1. A distributed ship height detection system based on multi-eye stereoscopic vision, comprising:

the distributed video acquisition assembly is arranged at the upstream and downstream positions of the bridge and acquires video information of the ship from the upstream and downstream positions of the bridge;

the video transmission and synchronization assembly is in communication connection with the distributed video acquisition assembly, and performs time synchronization on the ship video information from the future and upper output;

the data summarizing and processing assembly is in communication connection with the video transmission and synchronization assembly, performs three-dimensional reconstruction on the ship based on the video information of the ship from the beginning to the end, obtains the absolute elevation of the top structure of the ship, compares the absolute elevation of the top of the ship with the absolute elevation of the bottom of the bridge, judges the possibility of scraping or collision between the ship and the bottom of the bridge, and sends an early warning message to a user side if scraping or collision risks exist;

the video transmission and synchronization assembly comprises a first processing unit and a first output unit which are electrically connected with each other;

the first processing unit is respectively connected with each image pickup device in a communication way, and performs frame-by-frame synchronous correction on the video output by each image pickup device to obtain synchronous multichannel video information;

the first output unit outputs the multichannel video information to the data summarizing and processing assembly;

the data summarizing and processing assembly is characterized by comprising a second processing unit and a second output unit;

the second processing unit performs frame-by-frame visual segmentation on each channel based on the synchronized multi-channel video information, segments a target ship from the background of the frame-by-frame image, and performs three-dimensional reconstruction on the ship based on a stereoscopic vision method to obtain an absolute elevation of a ship top structure;

the second processing unit compares the absolute elevation of the top of the ship with the absolute elevation of the bottom of the bridge, and when the possibility of scraping or collision between the ship and the bottom of the bridge is judged:

when the absolute elevation of the ship's roof structure is greater than a×h, the possibility of scratch or collision is considered, where a is a safety factor less than 1 and H is a preset absolute elevation of the bridge floor.

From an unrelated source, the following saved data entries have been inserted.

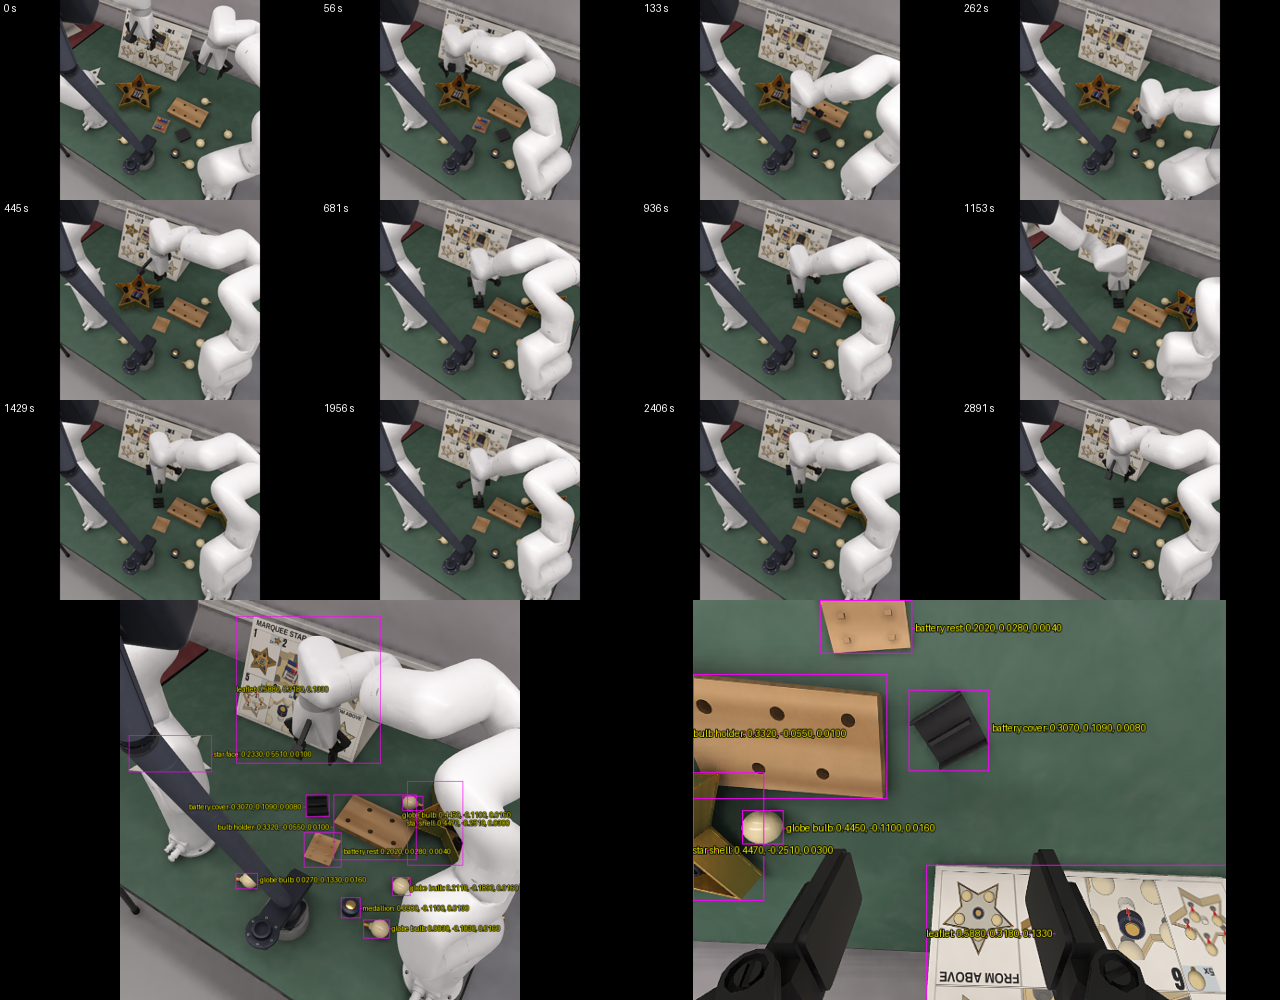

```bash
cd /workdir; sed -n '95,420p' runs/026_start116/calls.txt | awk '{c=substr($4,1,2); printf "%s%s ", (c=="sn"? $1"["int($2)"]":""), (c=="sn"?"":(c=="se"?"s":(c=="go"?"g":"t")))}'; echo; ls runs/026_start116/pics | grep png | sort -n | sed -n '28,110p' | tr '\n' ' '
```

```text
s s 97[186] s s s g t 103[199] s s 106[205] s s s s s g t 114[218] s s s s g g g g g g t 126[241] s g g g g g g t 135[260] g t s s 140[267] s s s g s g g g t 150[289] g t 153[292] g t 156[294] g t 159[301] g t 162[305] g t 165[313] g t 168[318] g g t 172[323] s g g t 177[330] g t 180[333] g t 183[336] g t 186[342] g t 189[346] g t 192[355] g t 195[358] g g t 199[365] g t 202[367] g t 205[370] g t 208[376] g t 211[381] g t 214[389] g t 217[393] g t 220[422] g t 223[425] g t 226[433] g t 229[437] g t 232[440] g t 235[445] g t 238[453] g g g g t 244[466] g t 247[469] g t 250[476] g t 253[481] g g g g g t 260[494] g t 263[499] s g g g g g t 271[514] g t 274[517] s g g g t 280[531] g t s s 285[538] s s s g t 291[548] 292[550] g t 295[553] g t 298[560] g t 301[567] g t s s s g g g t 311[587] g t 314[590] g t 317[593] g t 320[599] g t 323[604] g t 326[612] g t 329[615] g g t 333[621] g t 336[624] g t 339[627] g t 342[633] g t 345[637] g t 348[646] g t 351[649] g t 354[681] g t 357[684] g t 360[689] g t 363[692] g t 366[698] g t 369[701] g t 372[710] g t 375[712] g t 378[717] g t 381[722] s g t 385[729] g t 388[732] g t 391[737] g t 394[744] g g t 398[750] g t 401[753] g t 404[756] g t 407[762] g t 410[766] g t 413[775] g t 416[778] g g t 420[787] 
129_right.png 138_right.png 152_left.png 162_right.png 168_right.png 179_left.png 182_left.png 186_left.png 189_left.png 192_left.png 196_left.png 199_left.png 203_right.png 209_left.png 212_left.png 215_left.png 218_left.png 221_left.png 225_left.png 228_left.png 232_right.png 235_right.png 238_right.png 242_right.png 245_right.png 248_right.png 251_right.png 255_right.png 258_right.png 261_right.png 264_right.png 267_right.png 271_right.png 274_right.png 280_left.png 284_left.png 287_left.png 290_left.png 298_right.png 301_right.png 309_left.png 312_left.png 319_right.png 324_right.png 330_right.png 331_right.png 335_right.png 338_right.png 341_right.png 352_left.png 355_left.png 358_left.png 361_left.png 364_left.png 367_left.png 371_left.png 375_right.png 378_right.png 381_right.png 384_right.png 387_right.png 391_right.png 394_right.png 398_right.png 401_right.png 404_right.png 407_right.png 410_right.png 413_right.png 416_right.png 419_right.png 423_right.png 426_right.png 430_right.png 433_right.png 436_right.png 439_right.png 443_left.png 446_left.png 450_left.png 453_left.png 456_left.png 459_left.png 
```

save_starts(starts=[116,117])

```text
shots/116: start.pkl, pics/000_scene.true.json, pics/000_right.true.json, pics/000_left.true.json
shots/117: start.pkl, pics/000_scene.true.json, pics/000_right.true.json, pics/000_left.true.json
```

2. A multi-view stereoscopic based distributed marine vessel height detection system according to claim 1, wherein the distributed video acquisition assembly comprises a plurality of camera devices disposed along the bridge upstream and downstream banks.

3. The multi-view stereoscopic-based distributed marine height detection system of claim 1, wherein the first output unit is an I/O interface, and the first output unit is electrically connected to the second processing unit.

4. The system for detecting the height of the ship based on the multi-view stereoscopic vision according to claim 1, wherein the second output unit is a radio frequency signal transmitting module and is in communication connection with the user side.

5. The multi-view stereoscopic-based distributed ship height detection system according to claim 1, wherein the first processing unit and the second processing unit are FPGAs or MCUs.